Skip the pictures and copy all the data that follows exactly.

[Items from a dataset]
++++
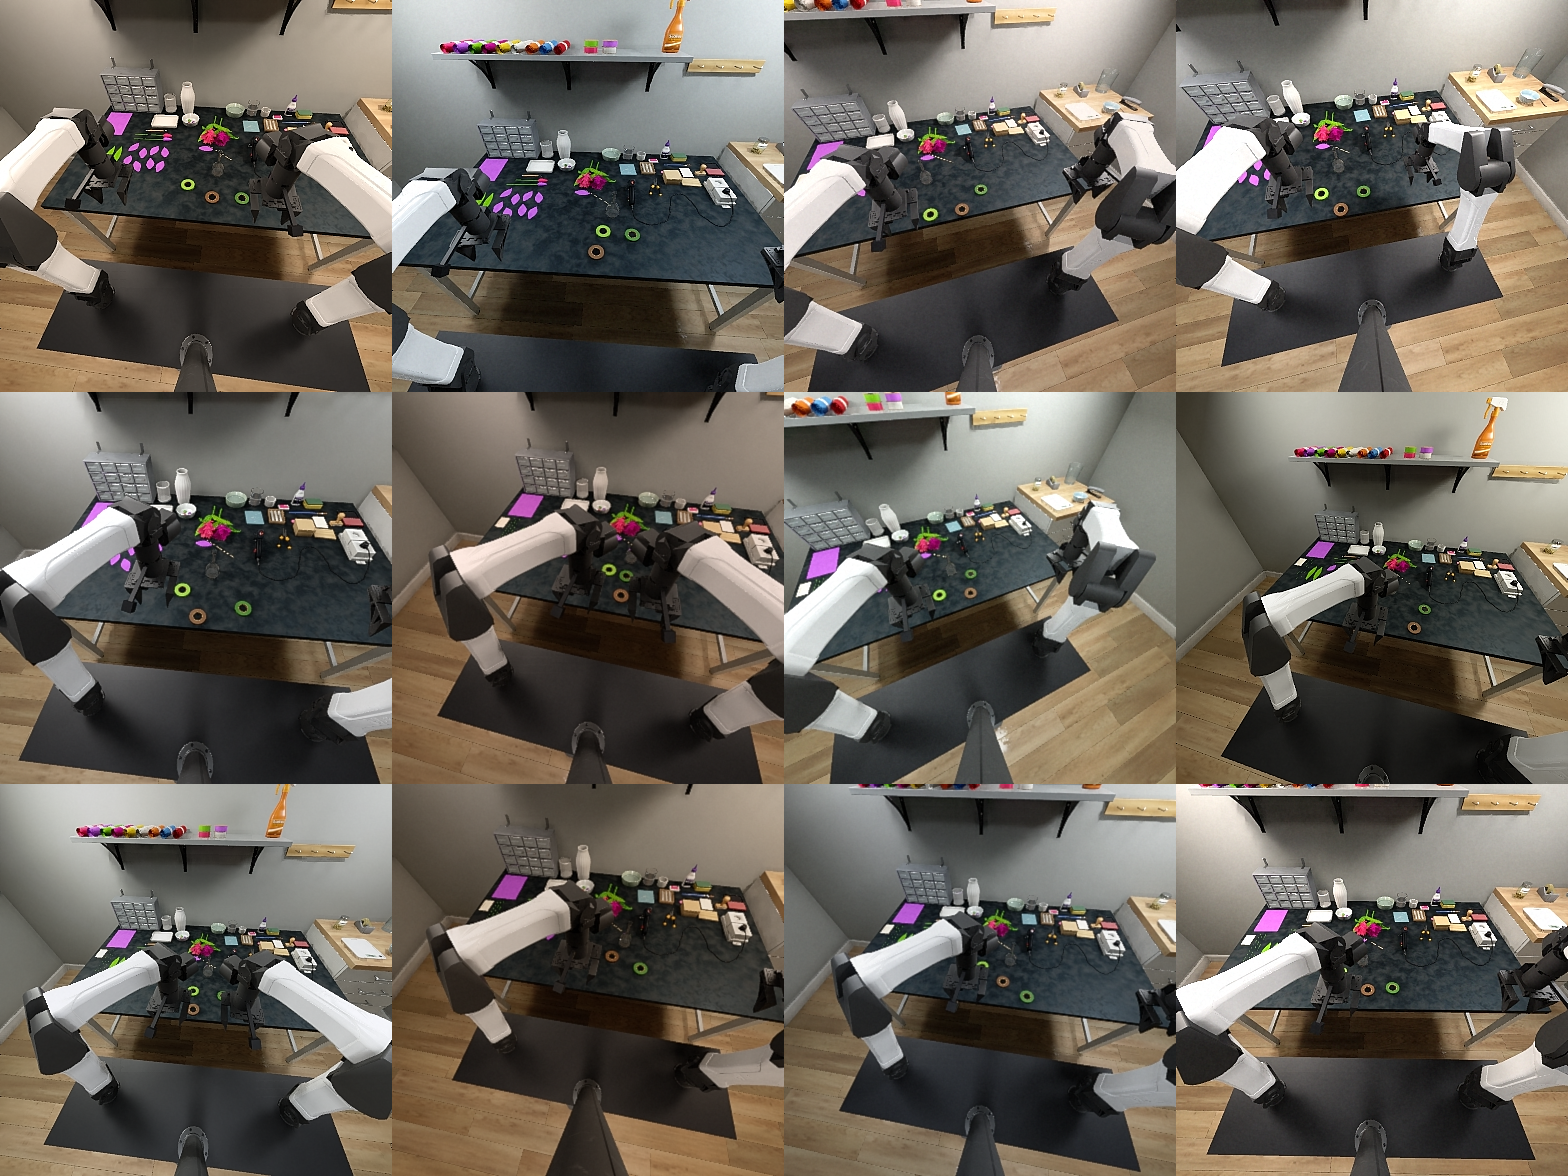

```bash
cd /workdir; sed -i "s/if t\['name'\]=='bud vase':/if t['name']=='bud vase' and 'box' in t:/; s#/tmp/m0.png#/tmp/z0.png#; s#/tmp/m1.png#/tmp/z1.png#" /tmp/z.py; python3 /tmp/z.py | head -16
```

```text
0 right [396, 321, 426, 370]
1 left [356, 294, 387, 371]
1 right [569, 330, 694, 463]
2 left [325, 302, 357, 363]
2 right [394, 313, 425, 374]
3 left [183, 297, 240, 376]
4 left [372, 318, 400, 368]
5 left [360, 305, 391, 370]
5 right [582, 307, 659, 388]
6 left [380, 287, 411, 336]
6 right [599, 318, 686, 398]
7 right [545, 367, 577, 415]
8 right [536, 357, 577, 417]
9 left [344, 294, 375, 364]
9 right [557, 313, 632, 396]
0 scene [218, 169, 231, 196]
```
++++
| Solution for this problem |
```bash
cd /workdir; sed -i "s/if t\['name'\]=='bud vase':/if t['name']=='bud vase' and 'box' in t:/; s#/tmp/m0.png#/tmp/z0.png#; s#/tmp/m1.png#/tmp/z1.png#" /tmp/z.py; python3 /tmp/z.py | head -16
```

```text
0 right [396, 321, 426, 370]
1 left [356, 294, 387, 371]
1 right [569, 330, 694, 463]
2 left [325, 302, 357, 363]
2 right [394, 313, 425, 374]
3 left [183, 297, 240, 376]
4 left [372, 318, 400, 368]
5 left [360, 305, 391, 370]
5 right [582, 307, 659, 388]
6 left [380, 287, 411, 336]
6 right [599, 318, 686, 398]
7 right [545, 367, 577, 415]
8 right [536, 357, 577, 417]
9 left [344, 294, 375, 364]
9 right [557, 313, 632, 396]
0 scene [218, 169, 231, 196]
```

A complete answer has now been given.